Otros, dice: Que aparte de las meretrices que trabajan en establecimientos (además de Casa Chuchupe hay en la ciudad otros dos del mismo género, aunque, al parecer, de inferior jerarquía) existen en Iquitos gran número de mujeres, apodadas 'lavanderas', que ejercen la vida airada de manera ambulante, ofreciendo sus servicios de casa en casa, de preferencia al oscurecer y al amanecer por ser horas de débil vigilancia policial, o apostándose en distintos lugares a la caza de clientes, como la Plaza 28 de Julio y alrededores del Cementerio. Que por esta razón parece obvio que el SVGPFA no tendrá dificultad alguna en reclutar personal, pues la mano de obra nativa es sobradamente suficiente para sus módicas posibilidades iniciales. Que tanto el personal femenino de Casa Chuchupe, como el de los sitios afines y las 'lavanderas' que operan por su cuenta, tienen protectores masculinos (cafiches o macrós), por lo general individuos de malos antecedentes y algunos con deudas por saldar con la justicia, a quienes están obligadas (muchas lo hacen por motu propio) a entregar parte o la totalidad de sus haberes. Este aspecto del asunto-existencia del cafichazgo o macronería-deberá ser tenido en cuenta por el Servicio de Visitadoras a la hora del reclutamiento del personal, pues es indudable que estos sujetos podrían ser una fuente de problemas. Pero el suscrito sabe bien, desde sus inolvidables tiempos de cadete, que no hay misión que no ofrezca dificultades y que no hay dificultad que no pueda ser vencida con energía, voluntad y trabajo;
Que la regencia y mantenimiento de Casa Chuchupe parecen llevarse a cabo únicamente gracias al esfuerzo de dos personas, la propietaria, Leonor Curinchila, y, cumpliendo funciones que van desde cantinero hasta encargado de la limpieza, un hombrecillo de muy baja estatura, casi enano, edad indefinible y raza mestiza, Juan Rivera, de apodo Chupito, que bromea familiarmente con el personal y al que éste obedece con prontitud y respeto y que es, asimismo, popular entre los clientes. Lo cual hace pensar al suscrito que, según dicho ejemplo, el Servicio de Visitadoras, siempre y cuando sea debidamente estructurado, podría funcionar con un mínimo personal administrativo.

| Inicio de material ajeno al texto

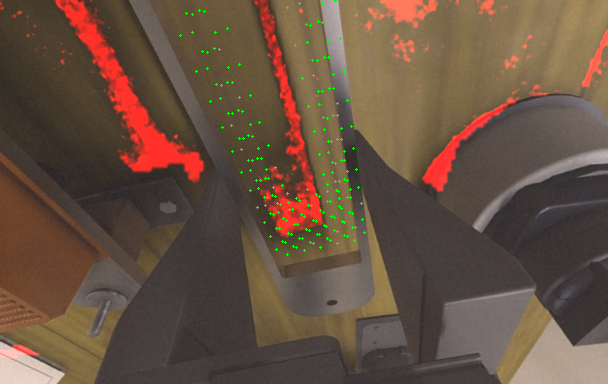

Que este reconocimiento de un posible lugar de enganche ha servido al suscrito para formarse una idea general del medio en el que forzosamente ha de obrar y para concebir algunos planes inmediatos, que, apenas ultimados, someterá a la superioridad para su aprobación, perfeccionamiento o rechazo;
7. Que en su afán de adquirir conocimientos científicos más amplios, que le permitan un dominio mejor de la meta por lograr y de la forma de lograrla, el suscrito intentó procurarse, en las bibliotecas y librerías de Iquitos, un stock de libros, folletos y revistas concernientes al tema de las prestaciones que el SVGPFA debe servir, lamentando tener que comunicar a la superioridad que sus esfuerzos han sido casi inútiles, porque en las dos bibliotecas de Iquitos- la Municipal y la del Colegio de los Padres Agustinos-no encontró ningún texto, ni general ni particular, específicamente dedicado al asunto que le interesaba (sexo y afines), pasando más bien unos momentos embarazosos al indagar a este respecto, pues mereció respuestas cortantes de los empleados, y, en el San Agustín, un religioso se permitió incluso faltarle llamándolo inmoral. Tampoco en las tres librerías de la ciudad, la "Lux", la "Rodríguez" y la "Mesía" (hay una cuarta, de los Adventistas del Séptimo Día, donde no valía la pena intentar la averiguación) pudo el suscrito hallar material de calidad; sólo obtuvo, para colmo a precios subidos (recibos 9 y 10) unos manuales insignificantes y fenicios, que responden a los títulos Cómo desarrollar el ímpetu viril, Afrodisíacos y otros secretos del amor, Todo el sexo en veinte lecciones, con los que, modestamente, ha inaugurado la biblioteca del SVGPFA. Que ruega a la superioridad, si lo tiene a bien, se sirva enviarle desde Lima una selección de obras especializadas en todo lo tocante a la actividad sexual, masculina y femenina, de teoría y de práctica, y en especial documentación sobre asuntos de interés básico como enfermedades venéreas, profilaxia sexual, perversiones, etcétera, lo que, sin duda, redundará en beneficio del Servicio de Visitadoras;
8. Para concluir con una anécdota personal algo risueña, a fin de aligerar la materia escabrosa de este parte, el suscrito se permite referir que la visita a Casa Chuchupe se prolongó hasta casi las cuatro de la madrugada y le provocó un serio percance gástrico, resultante de las copiosas libaciones que debió efectuar y a las que está poco acostumbrado, por su nula afición a la bebida y por prescripción médica (unas hemorroides afortunadamente ya extirpadas). Que ha debido curarse recurriendo a un facultativo civil, para no valerse de la Sanidad Militar, conforme a las instrucciones recibidas (recibo 11) y que no pocas dificultades domésticas le deparó recogerse en su hogar a ésas horas y en estado poco idóneo.
Dios guarde a Ud.
Firmado:
capitán EP (Intendencia) PANTALEON PANTOJA
c.c. al general Roger Scavino, comandante en jefe de la V Región (Amazonía)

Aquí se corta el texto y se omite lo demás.